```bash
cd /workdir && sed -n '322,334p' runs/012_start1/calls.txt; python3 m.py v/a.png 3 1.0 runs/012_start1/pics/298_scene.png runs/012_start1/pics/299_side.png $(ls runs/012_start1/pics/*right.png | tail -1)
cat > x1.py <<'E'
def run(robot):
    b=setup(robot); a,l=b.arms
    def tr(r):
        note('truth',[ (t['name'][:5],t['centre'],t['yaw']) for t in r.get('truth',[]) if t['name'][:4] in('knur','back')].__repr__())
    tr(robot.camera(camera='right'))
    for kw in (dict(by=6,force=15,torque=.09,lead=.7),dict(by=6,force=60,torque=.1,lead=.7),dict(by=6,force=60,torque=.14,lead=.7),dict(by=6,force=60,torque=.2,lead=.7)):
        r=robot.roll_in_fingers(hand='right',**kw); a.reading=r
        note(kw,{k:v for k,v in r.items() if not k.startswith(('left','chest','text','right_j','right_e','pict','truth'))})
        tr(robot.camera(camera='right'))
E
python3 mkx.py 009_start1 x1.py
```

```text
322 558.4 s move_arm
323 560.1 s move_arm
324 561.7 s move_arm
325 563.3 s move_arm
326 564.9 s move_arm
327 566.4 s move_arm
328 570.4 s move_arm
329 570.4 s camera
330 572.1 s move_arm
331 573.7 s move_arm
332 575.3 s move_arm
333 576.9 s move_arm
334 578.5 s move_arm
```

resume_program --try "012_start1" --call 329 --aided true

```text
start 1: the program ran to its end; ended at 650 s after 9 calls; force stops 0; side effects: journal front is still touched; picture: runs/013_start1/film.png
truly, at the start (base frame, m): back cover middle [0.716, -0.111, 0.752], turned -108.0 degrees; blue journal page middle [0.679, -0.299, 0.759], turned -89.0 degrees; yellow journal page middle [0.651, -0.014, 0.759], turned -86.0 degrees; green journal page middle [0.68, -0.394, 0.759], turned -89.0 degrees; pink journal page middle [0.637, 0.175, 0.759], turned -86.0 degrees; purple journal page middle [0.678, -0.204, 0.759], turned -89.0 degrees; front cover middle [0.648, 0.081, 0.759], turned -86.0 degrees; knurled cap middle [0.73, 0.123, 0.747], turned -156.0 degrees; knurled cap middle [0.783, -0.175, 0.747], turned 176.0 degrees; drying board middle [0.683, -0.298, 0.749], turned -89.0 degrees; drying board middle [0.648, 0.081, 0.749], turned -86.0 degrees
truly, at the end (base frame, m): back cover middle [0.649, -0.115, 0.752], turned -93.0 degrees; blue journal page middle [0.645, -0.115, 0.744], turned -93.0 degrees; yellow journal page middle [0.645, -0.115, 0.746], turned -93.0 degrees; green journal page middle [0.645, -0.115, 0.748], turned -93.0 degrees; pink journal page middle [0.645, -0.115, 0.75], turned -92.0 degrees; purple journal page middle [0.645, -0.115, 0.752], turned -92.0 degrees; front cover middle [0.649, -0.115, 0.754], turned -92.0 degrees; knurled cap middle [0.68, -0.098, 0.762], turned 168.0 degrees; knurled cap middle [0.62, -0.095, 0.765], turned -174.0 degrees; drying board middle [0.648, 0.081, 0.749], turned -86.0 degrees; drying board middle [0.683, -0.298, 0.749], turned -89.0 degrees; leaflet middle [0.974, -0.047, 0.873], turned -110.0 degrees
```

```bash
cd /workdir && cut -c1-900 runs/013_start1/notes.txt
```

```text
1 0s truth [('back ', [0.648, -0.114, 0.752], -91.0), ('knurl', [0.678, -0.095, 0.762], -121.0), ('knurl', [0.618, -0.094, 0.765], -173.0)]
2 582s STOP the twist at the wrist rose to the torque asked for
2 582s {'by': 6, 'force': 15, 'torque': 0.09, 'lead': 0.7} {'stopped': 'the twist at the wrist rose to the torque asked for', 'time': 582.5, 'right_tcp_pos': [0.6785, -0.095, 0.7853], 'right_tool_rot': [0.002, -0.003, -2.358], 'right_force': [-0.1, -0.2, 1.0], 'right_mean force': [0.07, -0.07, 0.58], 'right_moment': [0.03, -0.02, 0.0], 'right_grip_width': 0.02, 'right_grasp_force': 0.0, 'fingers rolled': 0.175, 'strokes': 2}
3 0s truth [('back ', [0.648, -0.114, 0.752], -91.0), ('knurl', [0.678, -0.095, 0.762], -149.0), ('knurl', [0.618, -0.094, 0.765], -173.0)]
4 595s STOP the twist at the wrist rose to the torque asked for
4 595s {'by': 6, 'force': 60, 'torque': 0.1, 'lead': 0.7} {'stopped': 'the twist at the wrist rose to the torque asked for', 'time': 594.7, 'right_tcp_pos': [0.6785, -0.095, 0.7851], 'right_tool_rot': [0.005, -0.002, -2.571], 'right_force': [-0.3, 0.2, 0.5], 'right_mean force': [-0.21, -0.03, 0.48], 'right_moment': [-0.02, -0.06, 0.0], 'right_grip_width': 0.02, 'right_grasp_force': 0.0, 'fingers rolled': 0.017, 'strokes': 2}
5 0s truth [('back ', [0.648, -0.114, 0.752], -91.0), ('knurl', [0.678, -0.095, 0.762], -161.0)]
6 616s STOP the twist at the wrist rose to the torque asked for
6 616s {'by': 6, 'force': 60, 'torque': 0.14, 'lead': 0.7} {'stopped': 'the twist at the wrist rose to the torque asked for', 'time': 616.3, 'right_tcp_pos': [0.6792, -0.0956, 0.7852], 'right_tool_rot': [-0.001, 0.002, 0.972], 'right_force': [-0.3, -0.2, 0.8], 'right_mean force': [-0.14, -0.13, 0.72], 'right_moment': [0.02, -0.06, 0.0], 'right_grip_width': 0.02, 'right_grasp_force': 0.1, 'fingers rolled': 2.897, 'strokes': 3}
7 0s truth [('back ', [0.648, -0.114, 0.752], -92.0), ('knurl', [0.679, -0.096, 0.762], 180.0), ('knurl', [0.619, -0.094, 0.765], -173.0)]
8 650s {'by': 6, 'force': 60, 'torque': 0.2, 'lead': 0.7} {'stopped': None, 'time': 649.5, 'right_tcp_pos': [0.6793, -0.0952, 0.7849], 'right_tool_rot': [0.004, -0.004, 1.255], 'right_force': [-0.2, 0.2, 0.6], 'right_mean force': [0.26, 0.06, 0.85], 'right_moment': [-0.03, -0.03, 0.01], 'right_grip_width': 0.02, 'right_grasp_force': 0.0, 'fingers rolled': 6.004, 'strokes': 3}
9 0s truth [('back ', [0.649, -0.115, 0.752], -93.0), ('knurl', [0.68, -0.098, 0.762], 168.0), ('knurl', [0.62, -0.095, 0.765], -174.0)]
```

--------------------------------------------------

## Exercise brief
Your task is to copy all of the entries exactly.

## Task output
```bash
cd /workdir && sed -n '322,334p' runs/012_start1/calls.txt; python3 m.py v/a.png 3 1.0 runs/012_start1/pics/298_scene.png runs/012_start1/pics/299_side.png $(ls runs/012_start1/pics/*right.png | tail -1)
cat > x1.py <<'E'
def run(robot):
    b=setup(robot); a,l=b.arms
    def tr(r):
        note('truth',[ (t['name'][:5],t['centre'],t['yaw']) for t in r.get('truth',[]) if t['name'][:4] in('knur','back')].__repr__())
    tr(robot.camera(camera='right'))
    for kw in (dict(by=6,force=15,torque=.09,lead=.7),dict(by=6,force=60,torque=.1,lead=.7),dict(by=6,force=60,torque=.14,lead=.7),dict(by=6,force=60,torque=.2,lead=.7)):
        r=robot.roll_in_fingers(hand='right',**kw); a.reading=r
        note(kw,{k:v for k,v in r.items() if not k.startswith(('left','chest','text','right_j','right_e','pict','truth'))})
        tr(robot.camera(camera='right'))
E
python3 mkx.py 009_start1 x1.py
```

```text
322 558.4 s move_arm
323 560.1 s move_arm
324 561.7 s move_arm
325 563.3 s move_arm
326 564.9 s move_arm
327 566.4 s move_arm
328 570.4 s move_arm
329 570.4 s camera
330 572.1 s move_arm
331 573.7 s move_arm
332 575.3 s move_arm
333 576.9 s move_arm
334 578.5 s move_arm
```

resume_program --try "012_start1" --call 329 --aided true

```text
start 1: the program ran to its end; ended at 650 s after 9 calls; force stops 0; side effects: journal front is still touched; picture: runs/013_start1/film.png
truly, at the start (base frame, m): back cover middle [0.716, -0.111, 0.752], turned -108.0 degrees; blue journal page middle [0.679, -0.299, 0.759], turned -89.0 degrees; yellow journal page middle [0.651, -0.014, 0.759], turned -86.0 degrees; green journal page middle [0.68, -0.394, 0.759], turned -89.0 degrees; pink journal page middle [0.637, 0.175, 0.759], turned -86.0 degrees; purple journal page middle [0.678, -0.204, 0.759], turned -89.0 degrees; front cover middle [0.648, 0.081, 0.759], turned -86.0 degrees; knurled cap middle [0.73, 0.123, 0.747], turned -156.0 degrees; knurled cap middle [0.783, -0.175, 0.747], turned 176.0 degrees; drying board middle [0.683, -0.298, 0.749], turned -89.0 degrees; drying board middle [0.648, 0.081, 0.749], turned -86.0 degrees
truly, at the end (base frame, m): back cover middle [0.649, -0.115, 0.752], turned -93.0 degrees; blue journal page middle [0.645, -0.115, 0.744], turned -93.0 degrees; yellow journal page middle [0.645, -0.115, 0.746], turned -93.0 degrees; green journal page middle [0.645, -0.115, 0.748], turned -93.0 degrees; pink journal page middle [0.645, -0.115, 0.75], turned -92.0 degrees; purple journal page middle [0.645, -0.115, 0.752], turned -92.0 degrees; front cover middle [0.649, -0.115, 0.754], turned -92.0 degrees; knurled cap middle [0.68, -0.098, 0.762], turned 168.0 degrees; knurled cap middle [0.62, -0.095, 0.765], turned -174.0 degrees; drying board middle [0.648, 0.081, 0.749], turned -86.0 degrees; drying board middle [0.683, -0.298, 0.749], turned -89.0 degrees; leaflet middle [0.974, -0.047, 0.873], turned -110.0 degrees
```

```bash
cd /workdir && cut -c1-900 runs/013_start1/notes.txt
```

```text
1 0s truth [('back ', [0.648, -0.114, 0.752], -91.0), ('knurl', [0.678, -0.095, 0.762], -121.0), ('knurl', [0.618, -0.094, 0.765], -173.0)]
2 582s STOP the twist at the wrist rose to the torque asked for
2 582s {'by': 6, 'force': 15, 'torque': 0.09, 'lead': 0.7} {'stopped': 'the twist at the wrist rose to the torque asked for', 'time': 582.5, 'right_tcp_pos': [0.6785, -0.095, 0.7853], 'right_tool_rot': [0.002, -0.003, -2.358], 'right_force': [-0.1, -0.2, 1.0], 'right_mean force': [0.07, -0.07, 0.58], 'right_moment': [0.03, -0.02, 0.0], 'right_grip_width': 0.02, 'right_grasp_force': 0.0, 'fingers rolled': 0.175, 'strokes': 2}
3 0s truth [('back ', [0.648, -0.114, 0.752], -91.0), ('knurl', [0.678, -0.095, 0.762], -149.0), ('knurl', [0.618, -0.094, 0.765], -173.0)]
4 595s STOP the twist at the wrist rose to the torque asked for
4 595s {'by': 6, 'force': 60, 'torque': 0.1, 'lead': 0.7} {'stopped': 'the twist at the wrist rose to the torque asked for', 'time': 594.7, 'right_tcp_pos': [0.6785, -0.095, 0.7851], 'right_tool_rot': [0.005, -0.002, -2.571], 'right_force': [-0.3, 0.2, 0.5], 'right_mean force': [-0.21, -0.03, 0.48], 'right_moment': [-0.02, -0.06, 0.0], 'right_grip_width': 0.02, 'right_grasp_force': 0.0, 'fingers rolled': 0.017, 'strokes': 2}
5 0s truth [('back ', [0.648, -0.114, 0.752], -91.0), ('knurl', [0.678, -0.095, 0.762], -161.0)]
6 616s STOP the twist at the wrist rose to the torque asked for
6 616s {'by': 6, 'force': 60, 'torque': 0.14, 'lead': 0.7} {'stopped': 'the twist at the wrist rose to the torque asked for', 'time': 616.3, 'right_tcp_pos': [0.6792, -0.0956, 0.7852], 'right_tool_rot': [-0.001, 0.002, 0.972], 'right_force': [-0.3, -0.2, 0.8], 'right_mean force': [-0.14, -0.13, 0.72], 'right_moment': [0.02, -0.06, 0.0], 'right_grip_width': 0.02, 'right_grasp_force': 0.1, 'fingers rolled': 2.897, 'strokes': 3}
7 0s truth [('back ', [0.648, -0.114, 0.752], -92.0), ('knurl', [0.679, -0.096, 0.762], 180.0), ('knurl', [0.619, -0.094, 0.765], -173.0)]
8 650s {'by': 6, 'force': 60, 'torque': 0.2, 'lead': 0.7} {'stopped': None, 'time': 649.5, 'right_tcp_pos': [0.6793, -0.0952, 0.7849], 'right_tool_rot': [0.004, -0.004, 1.255], 'right_force': [-0.2, 0.2, 0.6], 'right_mean force': [0.26, 0.06, 0.85], 'right_moment': [-0.03, -0.03, 0.01], 'right_grip_width': 0.02, 'right_grasp_force': 0.0, 'fingers rolled': 6.004, 'strokes': 3}
9 0s truth [('back ', [0.649, -0.115, 0.752], -93.0), ('knurl', [0.68, -0.098, 0.762], 168.0), ('knurl', [0.62, -0.095, 0.765], -174.0)]
```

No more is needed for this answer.